Subject: File No. S7-38-04
From: Jeffrey A. Schaffer
Affiliation: Spectrum Group Management LLC
January 18, 2005
To Whom it May Concern,
I have reviewed the the Proposed Rule change and am concerned that the flow of valuable information to institutional investors such as ourselves will be negatively effected due to the new proposed changes to the internet roadshow process. Today institutional investors are able to view the very same roadshow over the Internet as those who attend it 'live' -- the same slides and the same presentation. As with the 'live' roadshow we can not retain any of the information (copy or download). So in essence, both venues --'live' or via the Internet -- accomplish the same result: a presentation that is not a "writing."
I do believe that the SEC should provide issuers and underwriters with a better approach to provide an IPO Internet roadshow to the public at large.

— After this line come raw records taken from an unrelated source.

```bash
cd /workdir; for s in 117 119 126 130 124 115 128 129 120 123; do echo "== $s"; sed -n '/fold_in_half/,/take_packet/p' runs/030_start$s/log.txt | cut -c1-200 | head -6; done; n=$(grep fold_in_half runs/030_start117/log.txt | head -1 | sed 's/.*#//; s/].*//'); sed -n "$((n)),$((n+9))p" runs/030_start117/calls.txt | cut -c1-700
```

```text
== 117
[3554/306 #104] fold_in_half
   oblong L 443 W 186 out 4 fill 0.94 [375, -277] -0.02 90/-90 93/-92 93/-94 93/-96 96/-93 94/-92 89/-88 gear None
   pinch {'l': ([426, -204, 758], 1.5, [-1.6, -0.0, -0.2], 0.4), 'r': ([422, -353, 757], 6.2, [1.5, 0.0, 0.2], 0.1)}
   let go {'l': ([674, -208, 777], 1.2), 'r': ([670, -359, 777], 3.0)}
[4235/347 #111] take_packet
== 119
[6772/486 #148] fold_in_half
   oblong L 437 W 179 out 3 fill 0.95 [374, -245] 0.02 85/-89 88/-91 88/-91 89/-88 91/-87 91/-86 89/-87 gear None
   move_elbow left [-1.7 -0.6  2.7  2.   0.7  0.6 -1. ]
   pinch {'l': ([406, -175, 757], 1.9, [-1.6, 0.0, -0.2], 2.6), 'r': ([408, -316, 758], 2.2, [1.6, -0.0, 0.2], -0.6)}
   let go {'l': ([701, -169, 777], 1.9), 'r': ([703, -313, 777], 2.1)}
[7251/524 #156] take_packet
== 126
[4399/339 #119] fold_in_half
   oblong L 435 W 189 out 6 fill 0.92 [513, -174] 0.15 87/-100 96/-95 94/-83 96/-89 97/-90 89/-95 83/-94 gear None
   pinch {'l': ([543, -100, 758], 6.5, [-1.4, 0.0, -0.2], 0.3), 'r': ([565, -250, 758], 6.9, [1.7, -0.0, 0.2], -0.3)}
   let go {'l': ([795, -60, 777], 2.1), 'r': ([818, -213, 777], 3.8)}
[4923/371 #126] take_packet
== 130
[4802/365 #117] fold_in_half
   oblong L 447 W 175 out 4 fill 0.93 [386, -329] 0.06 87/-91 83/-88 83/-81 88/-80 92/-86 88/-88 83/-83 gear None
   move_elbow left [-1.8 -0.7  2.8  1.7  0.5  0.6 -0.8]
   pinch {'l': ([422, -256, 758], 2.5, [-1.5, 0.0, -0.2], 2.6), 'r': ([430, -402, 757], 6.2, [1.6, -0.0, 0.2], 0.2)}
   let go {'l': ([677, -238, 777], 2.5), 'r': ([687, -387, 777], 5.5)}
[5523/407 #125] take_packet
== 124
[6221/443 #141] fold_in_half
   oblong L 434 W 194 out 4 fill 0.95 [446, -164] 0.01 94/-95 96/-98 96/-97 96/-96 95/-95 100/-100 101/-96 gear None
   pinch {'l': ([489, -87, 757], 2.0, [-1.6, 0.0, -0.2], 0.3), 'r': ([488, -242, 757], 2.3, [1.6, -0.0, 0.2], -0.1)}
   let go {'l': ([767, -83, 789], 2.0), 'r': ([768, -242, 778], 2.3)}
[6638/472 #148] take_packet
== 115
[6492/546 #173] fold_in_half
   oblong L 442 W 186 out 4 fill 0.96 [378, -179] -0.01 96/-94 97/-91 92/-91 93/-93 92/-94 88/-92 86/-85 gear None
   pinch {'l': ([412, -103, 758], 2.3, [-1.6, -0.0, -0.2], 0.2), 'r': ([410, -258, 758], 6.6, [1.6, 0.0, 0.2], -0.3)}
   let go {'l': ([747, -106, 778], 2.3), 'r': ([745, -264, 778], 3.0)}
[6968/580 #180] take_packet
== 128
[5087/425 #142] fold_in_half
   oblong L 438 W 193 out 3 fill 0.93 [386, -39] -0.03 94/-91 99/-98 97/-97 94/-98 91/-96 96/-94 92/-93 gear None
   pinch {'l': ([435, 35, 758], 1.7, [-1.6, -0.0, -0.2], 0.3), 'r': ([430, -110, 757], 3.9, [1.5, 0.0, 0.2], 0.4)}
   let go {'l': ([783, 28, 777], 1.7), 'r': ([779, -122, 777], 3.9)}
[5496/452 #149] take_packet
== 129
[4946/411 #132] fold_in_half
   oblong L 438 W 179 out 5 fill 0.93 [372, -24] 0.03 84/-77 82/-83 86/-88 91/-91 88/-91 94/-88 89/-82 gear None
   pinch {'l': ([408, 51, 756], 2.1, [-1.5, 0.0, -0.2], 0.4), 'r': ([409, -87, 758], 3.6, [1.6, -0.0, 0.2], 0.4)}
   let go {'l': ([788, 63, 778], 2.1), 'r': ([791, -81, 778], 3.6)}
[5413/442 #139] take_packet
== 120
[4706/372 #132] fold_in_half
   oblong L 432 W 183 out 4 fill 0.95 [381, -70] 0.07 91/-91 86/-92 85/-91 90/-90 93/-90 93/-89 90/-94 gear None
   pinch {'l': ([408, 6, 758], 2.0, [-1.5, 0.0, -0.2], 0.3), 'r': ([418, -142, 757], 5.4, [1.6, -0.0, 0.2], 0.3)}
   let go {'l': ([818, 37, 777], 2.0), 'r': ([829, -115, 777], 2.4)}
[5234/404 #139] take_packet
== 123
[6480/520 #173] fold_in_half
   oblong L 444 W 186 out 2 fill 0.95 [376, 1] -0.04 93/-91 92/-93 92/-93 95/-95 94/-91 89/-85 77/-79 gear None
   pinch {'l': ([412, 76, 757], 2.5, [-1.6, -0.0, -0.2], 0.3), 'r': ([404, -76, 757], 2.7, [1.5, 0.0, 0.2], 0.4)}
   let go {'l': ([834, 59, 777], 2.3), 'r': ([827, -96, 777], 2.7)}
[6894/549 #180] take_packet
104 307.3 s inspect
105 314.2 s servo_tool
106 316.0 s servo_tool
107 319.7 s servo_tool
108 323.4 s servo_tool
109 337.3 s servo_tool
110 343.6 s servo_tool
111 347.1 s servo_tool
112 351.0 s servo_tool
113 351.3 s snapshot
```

However, it seems to me that should be at the sole discretion of the issuer and underwriter as to the marketing approach they wish to take. If a company decides that it wants to raise its public profile, then it should be up to them (and their underwriter) if they wish to do a public Internet roadshow. It seems inconsistent that if a company elects to do a institutional roadshow that is an exact copy of the 'live' roadshow, that they must then follow with a 'bona fide' electronic roadshow for the public. Using the same logic, shouldn't there be at least one public showing of the 'live' institutional roadshow.
A secondary impact on a thinly staffed fund like ours is how the proposed rule change might effect secondary offerings. Often secondary offerings are very quick -- a matter of hours or a few days -- making it difficult to produce a Internet roadshow for both the institutional audience as well as the retail audience. Therefore, it seems that many companies may opt to only go with a 'live' version, which, because we would most likely not be able to attend, could curtail our access to important information.
Lastly, investors in public companies are already protected by both Reg FD as well as Sarbanes Oxley. Reg FD requires public companies to disseminate all material information to the public. Therefore, by law the offering company is not permitted to discuss any non-public information material in nature in it's secondary roadshow (unless, of course, it discloses it to the public at large). The SEC should recognize that the secondary roadshows are often comprised of information that shows a company's competitive advantages vs. it's competition. Needless to say, it is material that would place the company in a compromising position if it was exposed to its competition.
Thank you for your time and consideration.